Used 2003 Acura TL Sedan Review
Jack-of-all-trades but master of none, the TL provides an impressive mix of luxury, sport and affordability.
Introduction: Acura's torchbearer into the burgeoning near-luxury sedan market is the 3.2TL. Last redesigned in 1999 and updated rather frequently, the TL competes against a wide variety of vehicles, including the Audi A4, BMW 3 Series, Lexus ES 300 and IS 300, Infiniti I35 and G35, Mercedes C-Class, and Volvo S60. Acura hopes to exceed what those cars have to offer while simultaneously keeping price in check.
Body Styles, Trim Levels and Options: There are two trim levels to pick from: the base TL and the high-performance TL Type-S. Both TLs offer near-luxury equipment without a hefty price, and you get more than just air conditioning and a smattering of leather on the seats. You snag lots of standard equipment, including a power sunroof, a 180-watt sound system with an in-dash six-disc CD changer, heated front seats, two-position memory system for driver seat and mirrors, steering-wheel audio controls, rear heat/air vents, a micron air-filtration system and high-intensity discharge lights. A super-simple DVD-based navigation system with a smudge-free touchscreen is the only option, and this year it also comes with OnStar, the vehicle communications service. In addition to these items, the TL Type-S comes with a more powerful engine, a sport-tuned suspension, 17-inch wheels and minor cabin trim upgrades.

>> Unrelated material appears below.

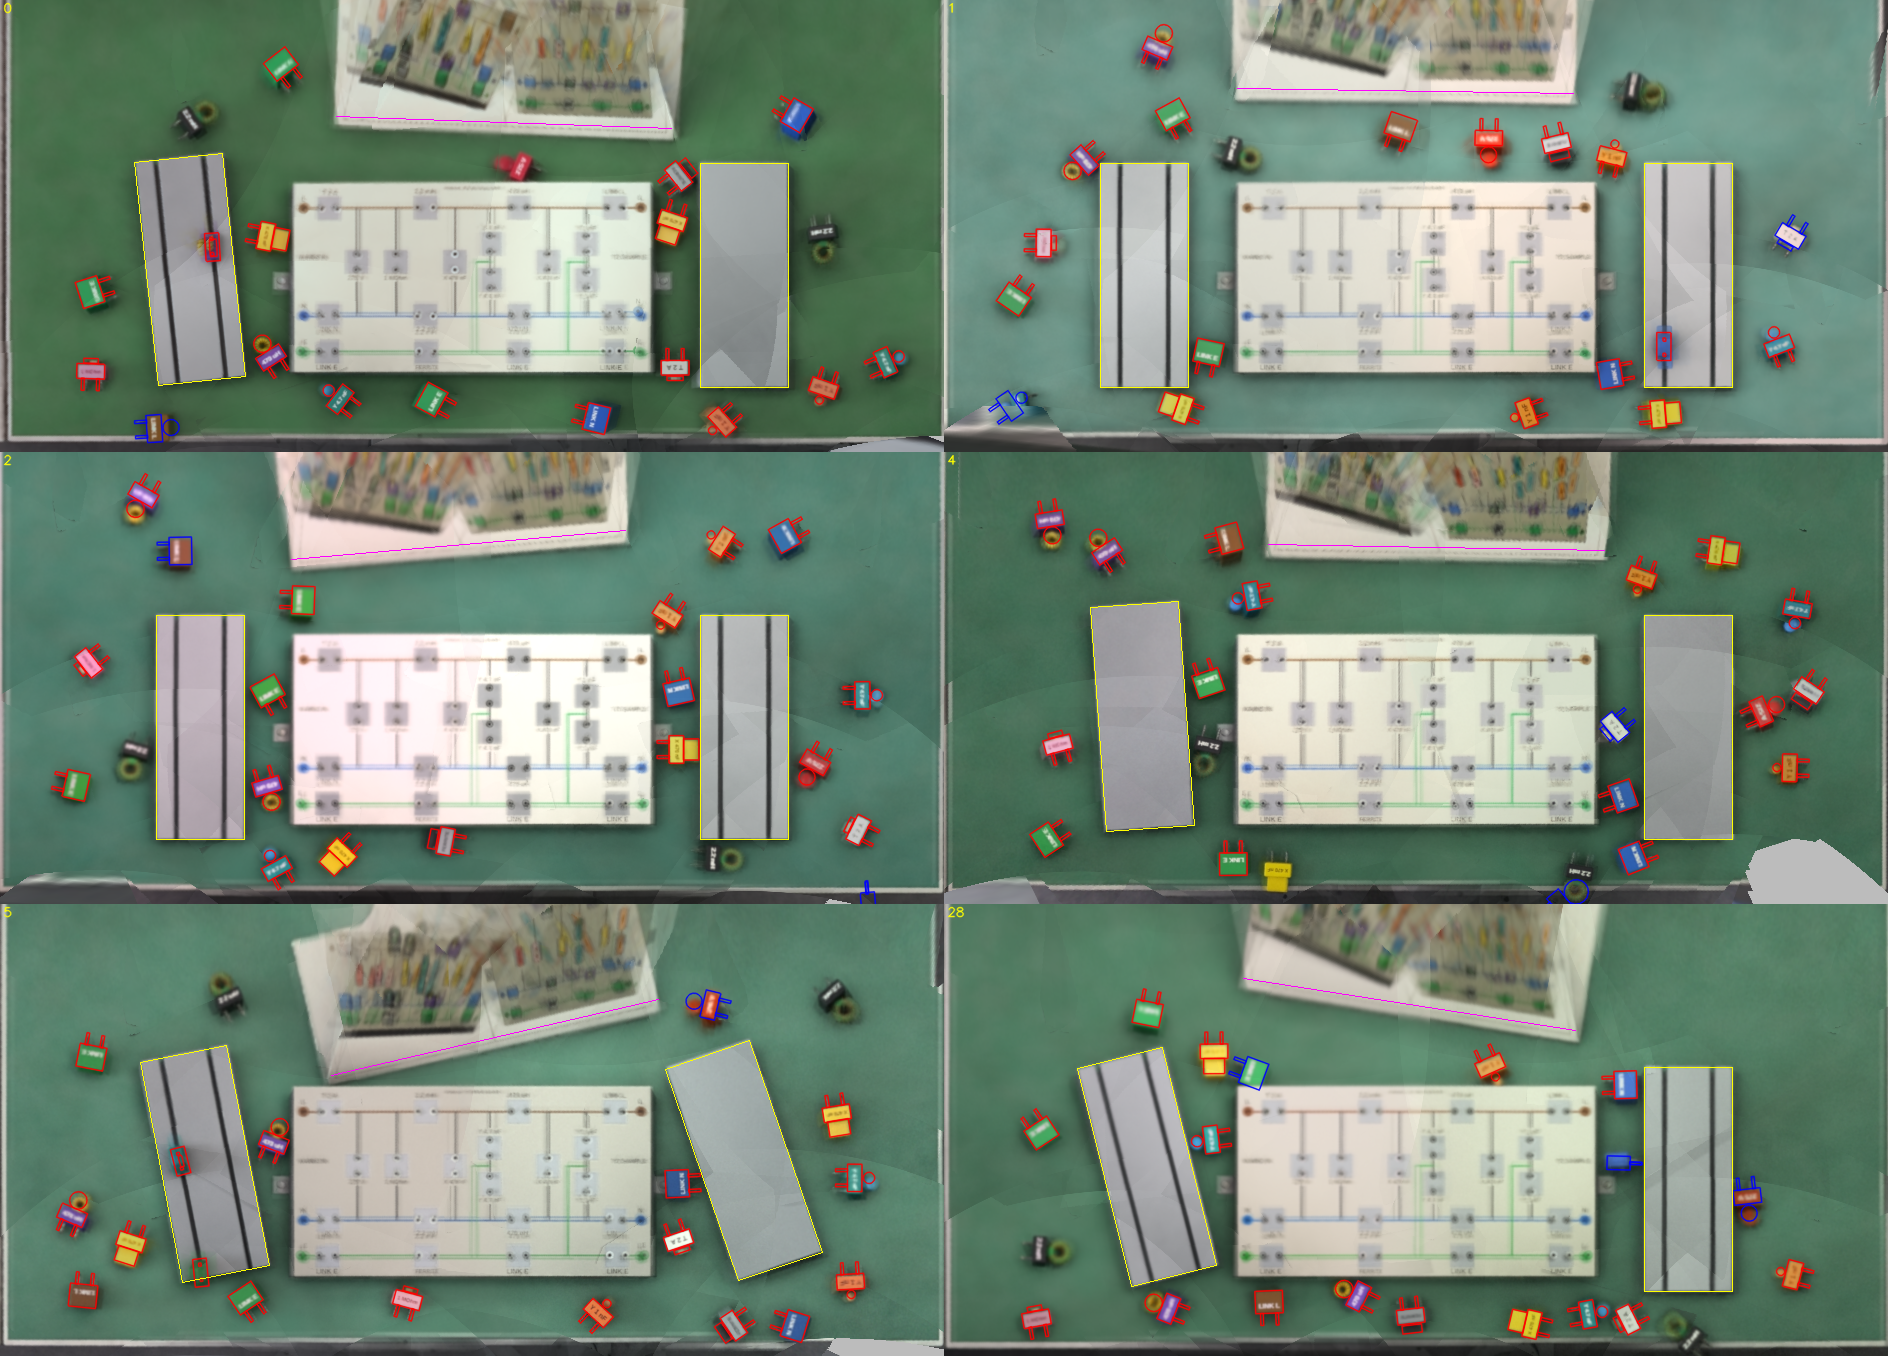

Powertrains and Performance: The front-drive TL features a peppy 3.2-liter V6 that utilizes VTEC technology to produce 225 horsepower and 216 pound-feet of torque, while still getting 19/29 mpg in city/highway driving. The V6 remains strong in every gear, and it can scoot from 0 to 60 in under 8 seconds. The standard five-speed automatic transmission is quite user-friendly, thanks to a shift gate located close to the driver and an intuitive shift pattern for the SportShift sequential-shift manual function. Most people should be satisfied with this configuration, but for those who aren't, there's the Type-S. Thanks to special engine modifications, such as a dual-stage induction system, increased compression and performance-oriented camshafts and valves, the 3.2-liter V6 in the Type-S makes 260 hp and 232 lb-ft of torque. The five-speed automatic is still the only choice for this car.
Safety: The TL is equipped with side airbags; the front passenger seat has a system to prevent the side airbag from deploying if a small child or adult leans into the deployment path. Other safety items include traction control, antilock brakes and, on Type-S models, a stability control system. NHTSA has given the TL a four-star rating for front-seat side-impact safety and five stars for rear-seat side-impact safety.
Interior Design and Special Features: Inside, standard leather covers the comfortable front seats. Type-S cars also have deeply bolstered, perforated leather seats; a Type-S shift knob; and a metallic face instrument cluster. Though certainly functional, the TL's interior isn't as opulent as those of other cars in this class.
Driving Impressions: Both the TL and TL Type-S are satisfying to drive. The Type-S, in particular, is entertaining thanks to its prodigious horsepower. However, being a front-drive car has its disadvantages; the TL's handling isn't as dynamic as that of other rear-drive cars in this class.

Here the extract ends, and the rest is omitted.